On November 25, 2008, US Secretary of Defense Robert Gates signed a memorandum authorizing the Secretaries of the Army, Navy, and Air Force to implement a new non-citizen recruiting pilot program for the United States Armed Forces. Titled “Military Accessions Vital to the National Interest” (MAVNI), the new pilot program allows certain non-citizens who are legally present in the United States to join the military and apply immediately for US citizenship without first obtaining lawful permanent residence.
The US Army MAVNI recruiting program, which seeks to recruit health care professionals and persons who speak certain strategic languages, began on Monday, February 23, 2009.
Under the MAVNI program, the Army is not sponsoring anyone for a visa or green card or authorizing anyone to enter the United States for the purpose of enlistment. This program is not available to persons who are overseas.

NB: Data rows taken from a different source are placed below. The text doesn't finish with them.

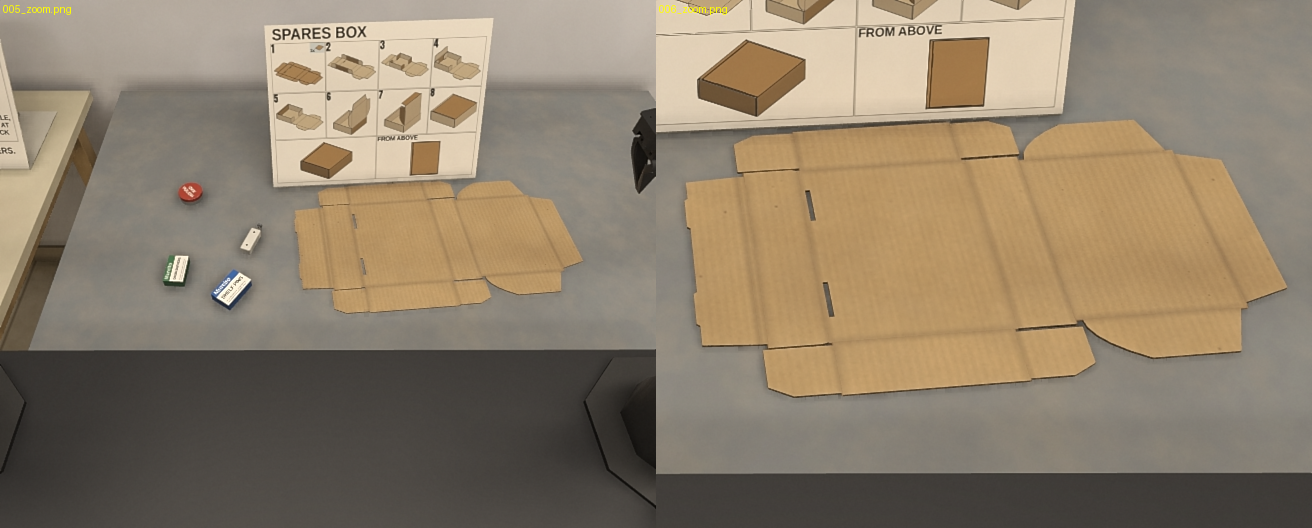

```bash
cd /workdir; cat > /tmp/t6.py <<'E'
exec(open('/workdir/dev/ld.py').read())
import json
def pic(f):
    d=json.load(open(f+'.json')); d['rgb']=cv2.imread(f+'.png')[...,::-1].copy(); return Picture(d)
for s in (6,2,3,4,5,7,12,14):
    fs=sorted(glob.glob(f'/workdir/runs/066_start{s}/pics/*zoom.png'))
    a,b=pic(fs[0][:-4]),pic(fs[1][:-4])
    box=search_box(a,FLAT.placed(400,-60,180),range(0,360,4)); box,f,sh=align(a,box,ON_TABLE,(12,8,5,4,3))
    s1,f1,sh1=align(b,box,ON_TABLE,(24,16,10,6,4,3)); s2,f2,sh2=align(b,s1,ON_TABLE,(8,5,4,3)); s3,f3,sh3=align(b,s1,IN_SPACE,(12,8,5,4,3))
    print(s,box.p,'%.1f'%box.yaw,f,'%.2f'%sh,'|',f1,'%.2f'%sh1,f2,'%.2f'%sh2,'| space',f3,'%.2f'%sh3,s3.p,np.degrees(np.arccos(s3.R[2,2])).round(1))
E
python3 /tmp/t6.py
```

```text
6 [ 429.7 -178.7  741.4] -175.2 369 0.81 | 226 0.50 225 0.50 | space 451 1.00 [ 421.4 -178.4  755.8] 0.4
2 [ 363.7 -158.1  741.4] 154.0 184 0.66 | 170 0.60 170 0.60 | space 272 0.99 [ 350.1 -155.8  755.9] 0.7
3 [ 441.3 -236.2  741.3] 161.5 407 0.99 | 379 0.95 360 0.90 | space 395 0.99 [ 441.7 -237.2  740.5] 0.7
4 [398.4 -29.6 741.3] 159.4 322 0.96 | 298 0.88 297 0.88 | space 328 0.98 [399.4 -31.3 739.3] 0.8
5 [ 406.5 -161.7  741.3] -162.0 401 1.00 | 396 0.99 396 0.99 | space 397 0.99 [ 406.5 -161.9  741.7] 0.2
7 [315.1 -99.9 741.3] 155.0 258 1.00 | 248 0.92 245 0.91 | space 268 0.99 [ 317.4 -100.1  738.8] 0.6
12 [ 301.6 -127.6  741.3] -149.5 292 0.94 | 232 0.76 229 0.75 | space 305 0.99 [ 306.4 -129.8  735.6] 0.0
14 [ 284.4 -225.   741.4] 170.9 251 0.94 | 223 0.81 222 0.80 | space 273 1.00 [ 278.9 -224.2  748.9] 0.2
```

Instead, MAVNI allows certain aliens who are already legally present in the United States to enlist. Under the Army’s rules, all MAVNI recruits must pass an English test and score 50 or higher on the Armed Forces Qualification Test (AFQT).
Here is an example from an article by Margaret Stock: A J-1 doctor who has been in the United States legally for two years and who is licensed to practice medicine in the United States may enlist in the Army Reserve under the MAVNI program. Upon enlistment, the doctor may apply for US citizenship, even if the doctor has not yet met the 2-year home residency requirement or obtained lawful permanent residence. Notwithstanding the lack of a “green card,” the doctor may receive US citizenship in six months or less. The doctor and her civilian employer will thereby save time and the thousands of dollars in costs associated with the processing of the complex paperwork normally required to move from J-1 to lawful permanent resident. In return, the United States Army Reserve will gain a new military doctor.